Dron, w którego dostarczeniu do USA kluczową rolę odegrała Polska, będzie wystawiony jako eksponat na konferencji środowisk narodowo-konserwatywnych CPAC, która odbędzie się w weekend 22-23 lutego w Waszyngtonie.
W piątek na wystawie pojawił się Radosław Sikorski, który poinformował, iż jest to dron zestrzelony przez siły obrony powietrznej Ukrainy. – To im należą się największe gratulacje – powiedział szef polskiego MSZ.
„Owocna kooperacja Ukrainy, Polski i USA”
Sikorski wyjaśnił, iż dron był transportowany do USA na pokładzie polskiego samolotu wojskowego. – Wspaniały przykład ukraińsko-polskiej współpracy – ocenił.
Przypomniał, iż setki takich dronów wyprodukowanych w Iranie są wystrzeliwane na Ukrainę oraz atakują Izrael.
ZOBACZ: Rosja zwiększyła produkcję dronów. Testuje nowe „wabiki”
– Jest to więc ważna informacja dla Europy i świata, iż Iran i Rosja współpracują w produkcji i w wystrzeliwaniu setek takich dronów w obiekty niekoniecznie wojskowe – dodał.
Podkreślił, iż fakt, iż dron trafił do USA to „owocna kooperacja Ukrainy, Polski i USA”. – Czyli modelowy sojusz, aby ten dron mógł dać tutaj świadectwo tego, z czym mamy do czynienia, czyli z osią chaosu – stwierdził.

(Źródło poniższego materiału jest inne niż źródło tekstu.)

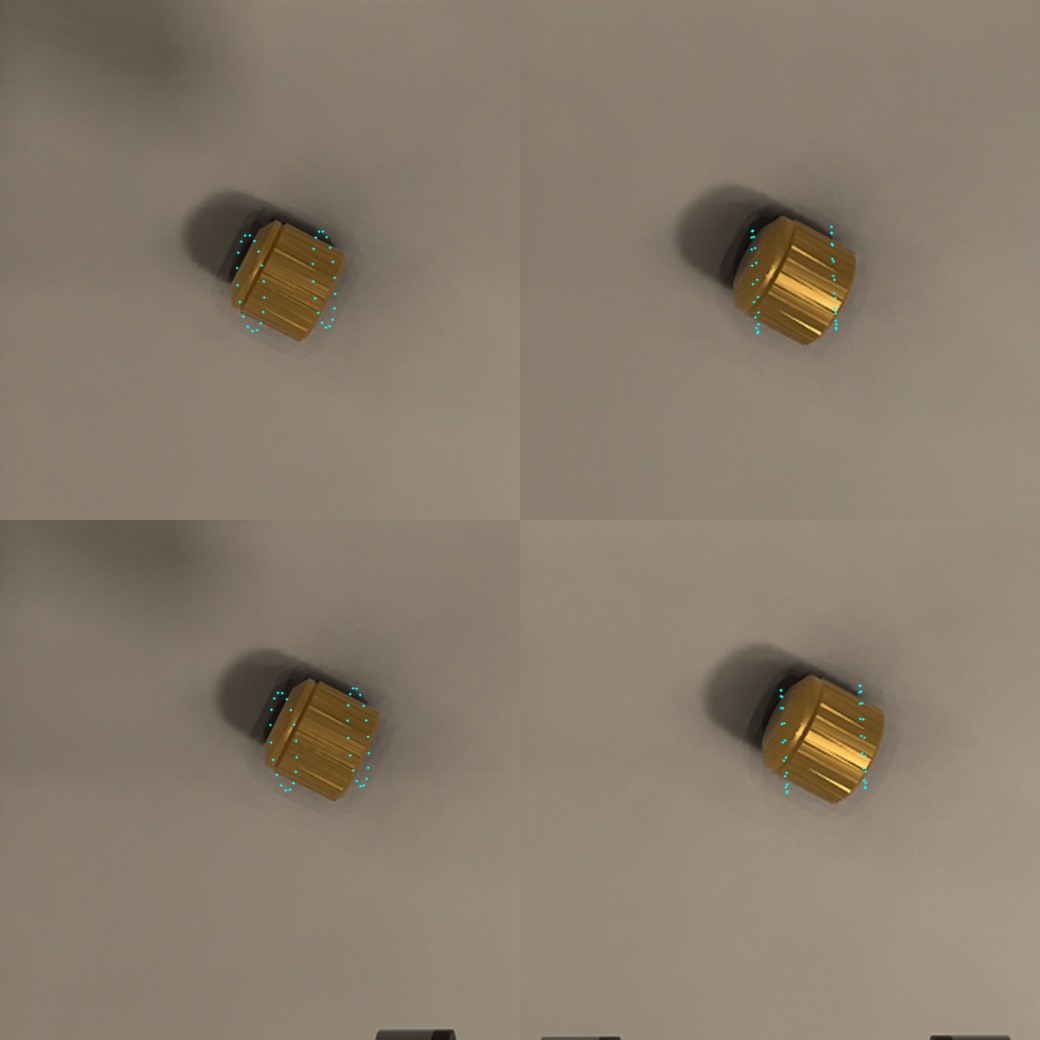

Sikorski przyznał, iż „członkowie amerykańskiej administracji już widzieli drona, a kolejni zobaczą go dzisiaj”.
„Ten dron robi tu dobrą polityczna robotę”
– Jutro ma tu przemawiać prezydent Donald Trump, więc byłoby nam milo, gdyby obejrzał nie tylko drona, ale również jego opis, oraz opis operacji ściągnięcia go tutaj, w którym organizatorzy dziękują polskiemu rządowi i premierowi Donaldowi Tuskowi – powiedział.
– Nie mogło się to stać bez zgody premiera, dron musiał być sprawdzony, oczywiście jest usunięta głowica, nasze służby stanęły na wysokości zadania – dodał szef MSZ.
ZOBACZ: Dron uderzył w sarkofag elektrowni w Czarnobylu. Zełenski: Uszkodzenia są znaczne
– Ten dron robi tu dobrą polityczna robotę, a to jeszcze nie koniec jego zadań – stwierdził. Dopytywany, co ma na myśli, tajemniczo odparł: „Pożyjemy, zobaczymy”.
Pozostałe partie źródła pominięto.